I worked remotely for about four straight years before taking a non-remote job this summer, which puts me at five years total of working remotely. As a percentage, that's about a fifth of my adult life, five of the last six years. I love it, and I generally think it's an extraordinary and efficient way to work. There are some pros and cons either way, and this is a brain dump of those thoughts.

First, let's be real: Commuting sucks. Getting in your car and spending time driving to a place and back again is a serious quality-of-life issue. It's not easily solved by declaring that you'll live near where you work. Even if you do live close to where you work, the longest part of the drive is the part near where you live. The 12 minutes I cover 14 of my 24 miles are book ended by almost 10 minutes a piece of the last few miles to work or home. Every day I worry that I'm going to get into an auto accident, and I don't even live in a place where you have to contend with snow. I lose about six hours per week sitting in my car.

That said, the drive creates a certain separation between work and life that I didn't have before. When I'm working at home, I'm typically plugged in before 8, and it's easy enough to do just this one more thing before I end the day if I don't have to try and beat out the traffic. I found I was working an extraordinary number of 10-hour days, when Diana or Simon would come knocking on my door to see if I was done yet at 6. That's no good.

It's also nice to be among actual humans. I don't go out to lunch with people as often as I thought I would, mostly because I end up inserting lunch to whenever it's most convenient. I'll either bring something back to the office or just eat by myself. But I do end up among people and talking a lot. There are some other decidedly dotcom perks in my case, too, like the chef that makes breakfast Monday mornings and lunch on Wednesday, and the free massages every few weeks.

But when you have a truly remote culture, you don't lose the alleged "opportunity cost" around co-location. I developed rich friendships and deep understanding with the people I worked with remotely, in part because you always used video when you called, so non-verbals are still visible.
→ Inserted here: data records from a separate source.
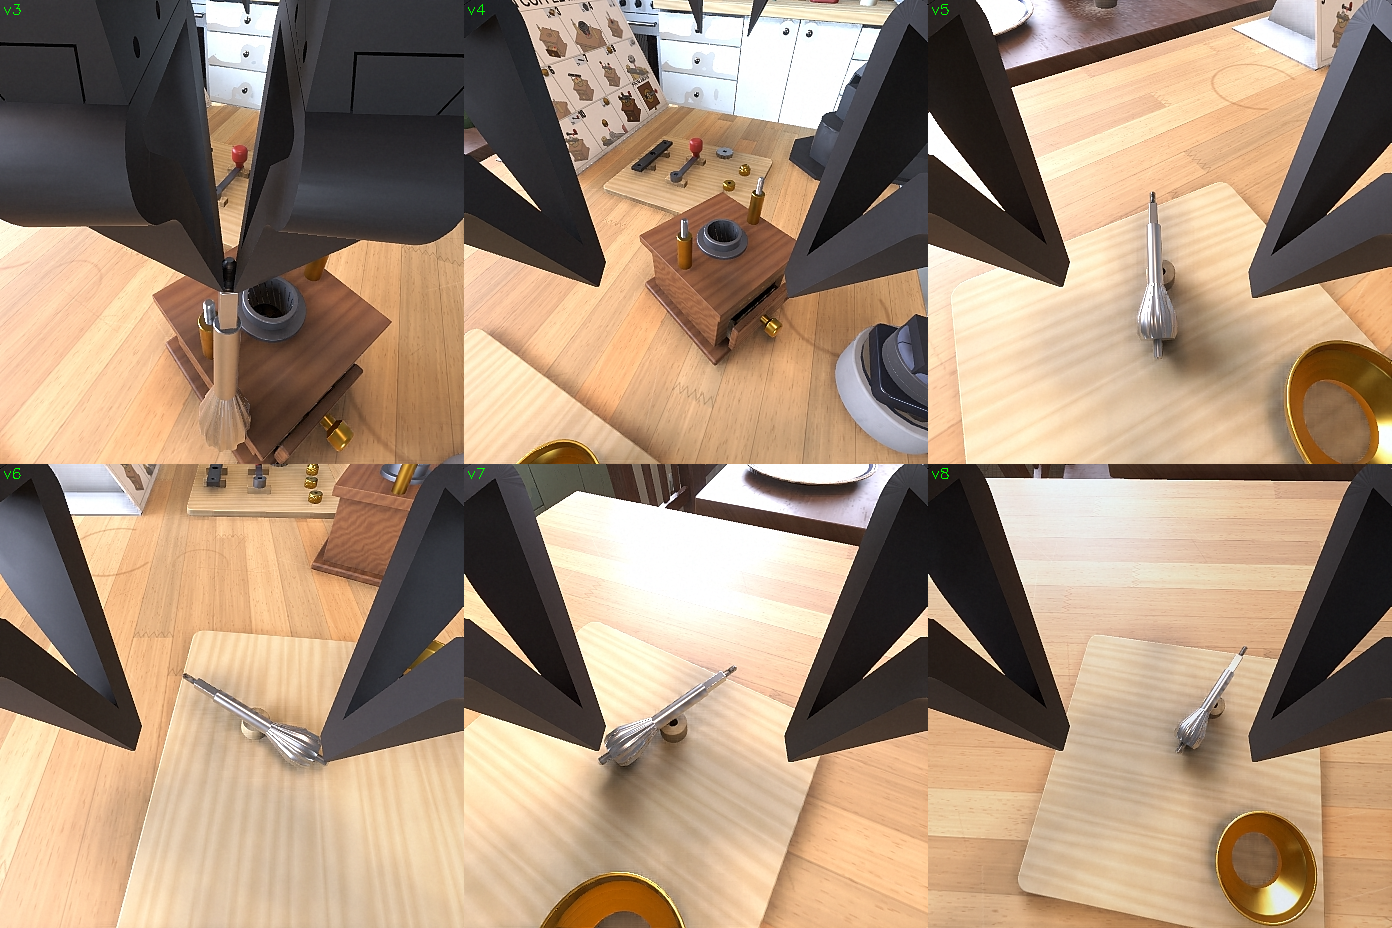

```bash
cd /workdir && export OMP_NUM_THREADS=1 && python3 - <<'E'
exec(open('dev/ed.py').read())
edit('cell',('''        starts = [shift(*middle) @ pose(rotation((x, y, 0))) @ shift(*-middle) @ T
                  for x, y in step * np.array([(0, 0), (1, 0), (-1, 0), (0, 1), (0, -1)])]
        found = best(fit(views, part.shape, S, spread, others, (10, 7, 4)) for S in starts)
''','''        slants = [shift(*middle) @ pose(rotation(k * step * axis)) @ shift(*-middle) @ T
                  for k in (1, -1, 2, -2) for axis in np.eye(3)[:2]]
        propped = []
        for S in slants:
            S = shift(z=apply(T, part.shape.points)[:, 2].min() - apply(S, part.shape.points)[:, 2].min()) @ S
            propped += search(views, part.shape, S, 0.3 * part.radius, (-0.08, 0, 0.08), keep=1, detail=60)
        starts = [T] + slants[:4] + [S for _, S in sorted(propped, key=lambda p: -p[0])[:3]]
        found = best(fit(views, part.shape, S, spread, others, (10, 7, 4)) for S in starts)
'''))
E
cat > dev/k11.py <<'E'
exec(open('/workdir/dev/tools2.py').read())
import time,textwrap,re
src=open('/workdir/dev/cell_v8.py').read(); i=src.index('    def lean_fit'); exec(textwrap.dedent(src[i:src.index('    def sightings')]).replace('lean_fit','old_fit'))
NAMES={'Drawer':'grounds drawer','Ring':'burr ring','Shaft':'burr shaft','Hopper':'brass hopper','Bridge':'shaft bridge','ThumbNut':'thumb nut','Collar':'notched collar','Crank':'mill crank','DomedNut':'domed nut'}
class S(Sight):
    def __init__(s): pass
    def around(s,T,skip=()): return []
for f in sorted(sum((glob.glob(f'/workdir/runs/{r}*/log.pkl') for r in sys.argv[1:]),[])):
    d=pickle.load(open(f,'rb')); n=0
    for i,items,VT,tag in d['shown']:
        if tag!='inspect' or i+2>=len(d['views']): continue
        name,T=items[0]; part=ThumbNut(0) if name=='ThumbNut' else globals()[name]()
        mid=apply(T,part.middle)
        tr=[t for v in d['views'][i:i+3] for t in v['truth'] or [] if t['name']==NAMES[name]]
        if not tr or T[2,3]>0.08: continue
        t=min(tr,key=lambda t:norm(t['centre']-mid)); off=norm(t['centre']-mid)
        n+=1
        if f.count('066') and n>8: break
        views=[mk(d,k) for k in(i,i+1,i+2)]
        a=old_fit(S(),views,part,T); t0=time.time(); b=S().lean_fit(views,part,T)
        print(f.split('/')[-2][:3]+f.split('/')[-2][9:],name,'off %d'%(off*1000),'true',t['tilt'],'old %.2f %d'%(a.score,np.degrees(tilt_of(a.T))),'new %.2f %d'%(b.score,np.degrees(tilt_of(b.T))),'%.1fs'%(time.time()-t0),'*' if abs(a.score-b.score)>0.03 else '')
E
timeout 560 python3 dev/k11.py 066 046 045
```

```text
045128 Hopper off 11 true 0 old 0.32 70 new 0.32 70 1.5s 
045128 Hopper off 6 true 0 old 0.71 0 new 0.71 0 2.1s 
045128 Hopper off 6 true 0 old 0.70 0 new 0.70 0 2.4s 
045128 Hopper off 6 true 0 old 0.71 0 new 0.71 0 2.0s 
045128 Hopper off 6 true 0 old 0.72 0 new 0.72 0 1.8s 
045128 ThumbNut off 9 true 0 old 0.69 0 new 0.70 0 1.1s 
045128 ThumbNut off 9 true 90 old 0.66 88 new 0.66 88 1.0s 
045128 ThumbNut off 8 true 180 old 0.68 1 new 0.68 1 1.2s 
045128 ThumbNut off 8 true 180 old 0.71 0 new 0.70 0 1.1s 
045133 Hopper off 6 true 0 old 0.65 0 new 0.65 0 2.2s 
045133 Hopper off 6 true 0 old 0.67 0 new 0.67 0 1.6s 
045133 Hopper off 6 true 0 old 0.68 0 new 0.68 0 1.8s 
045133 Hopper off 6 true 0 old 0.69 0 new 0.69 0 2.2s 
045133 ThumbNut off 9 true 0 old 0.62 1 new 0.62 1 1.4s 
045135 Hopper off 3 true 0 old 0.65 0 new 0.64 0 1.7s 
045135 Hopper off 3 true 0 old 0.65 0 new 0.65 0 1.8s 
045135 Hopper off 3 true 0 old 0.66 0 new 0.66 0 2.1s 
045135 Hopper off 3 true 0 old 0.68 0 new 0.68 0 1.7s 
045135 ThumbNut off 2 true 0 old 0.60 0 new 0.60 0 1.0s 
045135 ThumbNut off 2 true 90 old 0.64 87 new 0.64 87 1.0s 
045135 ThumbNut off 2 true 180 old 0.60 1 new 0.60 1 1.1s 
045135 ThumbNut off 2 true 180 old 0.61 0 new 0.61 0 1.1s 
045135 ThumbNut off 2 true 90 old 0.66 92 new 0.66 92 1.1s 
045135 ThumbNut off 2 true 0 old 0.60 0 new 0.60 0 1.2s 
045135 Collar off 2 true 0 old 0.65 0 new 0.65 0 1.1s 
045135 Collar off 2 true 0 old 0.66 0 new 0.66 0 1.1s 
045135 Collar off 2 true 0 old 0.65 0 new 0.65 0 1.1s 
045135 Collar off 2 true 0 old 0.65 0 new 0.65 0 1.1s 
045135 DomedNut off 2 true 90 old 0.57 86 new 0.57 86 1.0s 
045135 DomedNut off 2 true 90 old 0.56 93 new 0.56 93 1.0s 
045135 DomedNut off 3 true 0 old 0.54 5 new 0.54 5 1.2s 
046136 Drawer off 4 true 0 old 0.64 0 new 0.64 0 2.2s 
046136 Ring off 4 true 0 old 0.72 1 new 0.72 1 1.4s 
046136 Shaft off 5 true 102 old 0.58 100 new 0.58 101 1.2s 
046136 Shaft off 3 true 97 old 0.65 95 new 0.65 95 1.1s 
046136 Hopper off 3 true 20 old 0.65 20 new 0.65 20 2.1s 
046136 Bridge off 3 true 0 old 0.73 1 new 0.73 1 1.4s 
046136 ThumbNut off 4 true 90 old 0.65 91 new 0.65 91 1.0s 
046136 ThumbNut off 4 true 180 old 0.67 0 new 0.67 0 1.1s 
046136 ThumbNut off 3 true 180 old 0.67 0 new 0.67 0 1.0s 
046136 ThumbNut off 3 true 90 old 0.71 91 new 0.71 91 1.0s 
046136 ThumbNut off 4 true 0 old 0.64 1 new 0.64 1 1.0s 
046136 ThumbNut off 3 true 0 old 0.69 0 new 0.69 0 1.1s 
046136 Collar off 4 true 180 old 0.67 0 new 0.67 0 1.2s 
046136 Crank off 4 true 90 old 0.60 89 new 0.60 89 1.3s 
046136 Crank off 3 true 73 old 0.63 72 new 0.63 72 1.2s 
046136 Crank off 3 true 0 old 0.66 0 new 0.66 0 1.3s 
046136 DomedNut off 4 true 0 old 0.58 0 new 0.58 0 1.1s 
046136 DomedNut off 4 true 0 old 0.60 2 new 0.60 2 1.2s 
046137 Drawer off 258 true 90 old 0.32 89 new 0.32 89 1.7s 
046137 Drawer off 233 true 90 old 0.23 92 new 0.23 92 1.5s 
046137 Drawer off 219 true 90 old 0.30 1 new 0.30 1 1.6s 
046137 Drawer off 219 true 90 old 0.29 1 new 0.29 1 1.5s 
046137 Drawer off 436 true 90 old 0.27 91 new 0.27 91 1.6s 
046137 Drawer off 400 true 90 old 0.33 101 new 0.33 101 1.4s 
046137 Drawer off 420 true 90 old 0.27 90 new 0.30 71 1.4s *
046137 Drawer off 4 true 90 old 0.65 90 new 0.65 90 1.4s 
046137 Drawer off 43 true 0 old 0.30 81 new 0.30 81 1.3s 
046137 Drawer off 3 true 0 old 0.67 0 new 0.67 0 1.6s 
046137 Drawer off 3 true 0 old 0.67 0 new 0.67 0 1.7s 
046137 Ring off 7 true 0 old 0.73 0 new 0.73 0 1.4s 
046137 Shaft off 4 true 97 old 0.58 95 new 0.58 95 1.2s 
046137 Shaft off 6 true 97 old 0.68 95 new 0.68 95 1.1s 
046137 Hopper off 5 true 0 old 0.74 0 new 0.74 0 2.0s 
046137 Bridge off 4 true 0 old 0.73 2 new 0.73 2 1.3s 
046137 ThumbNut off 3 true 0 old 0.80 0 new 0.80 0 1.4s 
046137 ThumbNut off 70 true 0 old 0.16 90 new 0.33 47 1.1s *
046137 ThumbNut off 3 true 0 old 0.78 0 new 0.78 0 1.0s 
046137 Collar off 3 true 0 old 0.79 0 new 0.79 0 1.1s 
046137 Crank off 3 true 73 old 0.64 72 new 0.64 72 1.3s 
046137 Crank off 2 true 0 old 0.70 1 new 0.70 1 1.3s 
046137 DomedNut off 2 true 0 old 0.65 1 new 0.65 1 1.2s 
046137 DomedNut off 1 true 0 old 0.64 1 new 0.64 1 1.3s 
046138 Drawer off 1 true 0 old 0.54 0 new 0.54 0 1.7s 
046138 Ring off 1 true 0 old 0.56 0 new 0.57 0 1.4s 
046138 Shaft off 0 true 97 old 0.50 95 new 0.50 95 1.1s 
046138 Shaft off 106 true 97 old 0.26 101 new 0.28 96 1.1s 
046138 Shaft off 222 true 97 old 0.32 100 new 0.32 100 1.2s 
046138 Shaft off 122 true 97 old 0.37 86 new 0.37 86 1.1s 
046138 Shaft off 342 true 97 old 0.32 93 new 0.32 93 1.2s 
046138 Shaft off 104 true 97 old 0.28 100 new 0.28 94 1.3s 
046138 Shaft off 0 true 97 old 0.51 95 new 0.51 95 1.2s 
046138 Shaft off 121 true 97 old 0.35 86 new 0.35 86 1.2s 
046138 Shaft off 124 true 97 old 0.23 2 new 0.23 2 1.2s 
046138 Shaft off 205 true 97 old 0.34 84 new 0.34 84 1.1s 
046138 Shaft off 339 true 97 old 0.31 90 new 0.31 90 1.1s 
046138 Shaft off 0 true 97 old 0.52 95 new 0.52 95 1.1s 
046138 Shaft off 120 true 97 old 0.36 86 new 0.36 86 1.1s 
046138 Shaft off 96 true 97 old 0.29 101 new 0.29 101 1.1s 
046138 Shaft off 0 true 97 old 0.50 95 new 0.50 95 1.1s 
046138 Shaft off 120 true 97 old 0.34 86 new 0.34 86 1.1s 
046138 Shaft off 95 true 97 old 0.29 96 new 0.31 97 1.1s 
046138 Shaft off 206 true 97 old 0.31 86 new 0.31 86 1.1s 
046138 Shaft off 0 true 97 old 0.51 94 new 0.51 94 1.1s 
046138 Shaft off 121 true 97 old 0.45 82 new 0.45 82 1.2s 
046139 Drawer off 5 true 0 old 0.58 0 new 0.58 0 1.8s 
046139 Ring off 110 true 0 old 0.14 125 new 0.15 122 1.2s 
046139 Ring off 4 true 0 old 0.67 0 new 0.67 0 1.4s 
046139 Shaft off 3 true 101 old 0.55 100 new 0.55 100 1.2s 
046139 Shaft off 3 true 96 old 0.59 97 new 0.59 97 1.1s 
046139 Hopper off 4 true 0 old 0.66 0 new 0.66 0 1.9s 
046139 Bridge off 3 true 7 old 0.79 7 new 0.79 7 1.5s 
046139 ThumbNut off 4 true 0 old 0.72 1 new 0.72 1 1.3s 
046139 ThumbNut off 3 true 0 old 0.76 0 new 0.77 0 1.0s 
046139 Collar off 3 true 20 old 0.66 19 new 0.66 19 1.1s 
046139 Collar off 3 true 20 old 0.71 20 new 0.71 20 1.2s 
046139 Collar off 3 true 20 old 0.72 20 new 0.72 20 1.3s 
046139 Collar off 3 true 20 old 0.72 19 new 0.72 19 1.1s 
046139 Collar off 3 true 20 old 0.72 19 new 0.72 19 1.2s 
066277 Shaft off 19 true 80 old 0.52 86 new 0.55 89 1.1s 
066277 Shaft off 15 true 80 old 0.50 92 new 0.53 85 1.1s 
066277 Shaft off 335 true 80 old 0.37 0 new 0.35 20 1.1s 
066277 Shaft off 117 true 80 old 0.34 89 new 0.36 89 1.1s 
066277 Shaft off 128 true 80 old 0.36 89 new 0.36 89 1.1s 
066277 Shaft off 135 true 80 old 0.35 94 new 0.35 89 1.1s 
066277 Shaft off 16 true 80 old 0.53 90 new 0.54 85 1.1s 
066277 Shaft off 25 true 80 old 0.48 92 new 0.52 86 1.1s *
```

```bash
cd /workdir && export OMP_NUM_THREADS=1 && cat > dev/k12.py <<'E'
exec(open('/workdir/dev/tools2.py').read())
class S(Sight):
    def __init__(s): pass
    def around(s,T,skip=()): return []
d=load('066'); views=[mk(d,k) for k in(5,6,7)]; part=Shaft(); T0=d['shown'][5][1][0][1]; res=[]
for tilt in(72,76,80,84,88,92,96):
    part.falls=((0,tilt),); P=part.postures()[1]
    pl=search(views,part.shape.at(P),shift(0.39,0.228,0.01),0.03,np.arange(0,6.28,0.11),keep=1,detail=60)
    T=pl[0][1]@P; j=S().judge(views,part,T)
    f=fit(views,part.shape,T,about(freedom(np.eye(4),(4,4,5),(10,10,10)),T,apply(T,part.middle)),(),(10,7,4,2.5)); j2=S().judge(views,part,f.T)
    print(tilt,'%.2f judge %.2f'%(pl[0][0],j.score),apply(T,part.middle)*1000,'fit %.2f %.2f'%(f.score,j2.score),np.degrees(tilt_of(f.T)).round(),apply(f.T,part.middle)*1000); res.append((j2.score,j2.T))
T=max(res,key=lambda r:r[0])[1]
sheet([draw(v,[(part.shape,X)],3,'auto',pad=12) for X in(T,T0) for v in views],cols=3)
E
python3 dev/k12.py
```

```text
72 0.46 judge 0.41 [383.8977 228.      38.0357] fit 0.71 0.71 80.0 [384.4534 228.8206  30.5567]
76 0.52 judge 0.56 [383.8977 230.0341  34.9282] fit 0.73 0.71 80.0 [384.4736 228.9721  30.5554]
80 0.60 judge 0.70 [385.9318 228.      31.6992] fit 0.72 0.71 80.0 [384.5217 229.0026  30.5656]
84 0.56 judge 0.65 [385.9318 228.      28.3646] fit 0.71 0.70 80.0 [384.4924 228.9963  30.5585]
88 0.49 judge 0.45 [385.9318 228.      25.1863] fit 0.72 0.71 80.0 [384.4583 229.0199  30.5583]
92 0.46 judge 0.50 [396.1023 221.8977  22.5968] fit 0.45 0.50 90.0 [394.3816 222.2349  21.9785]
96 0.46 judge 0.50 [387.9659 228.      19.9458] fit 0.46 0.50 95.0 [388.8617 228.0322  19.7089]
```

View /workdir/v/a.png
People use Slack or Teams as a crutch, but anything not easily explained goes to a call with the right people quickly when you're doing remote right. In fact, I would argue that interruptions are minimized and communication is at its most efficient in the remote situation. It forces communication to be deliberate and focused.

I've said before that taking geography out of the equation leads to better hires, and I still believe that.

I'd like to work remotely more, because we're set up for it even if our culture isn't necessarily wired for it, but it would be hard in my position at the moment. One of the reasons we moved was so I could have more office space, and I miss spending time in there. One thing at a time though... building remote culture is not a priority at the moment. I did like the way we would do at least two half-days downtown at a previous job. That was an excellent way to get the band together without feeling all of the negatives around commuting were overwhelming.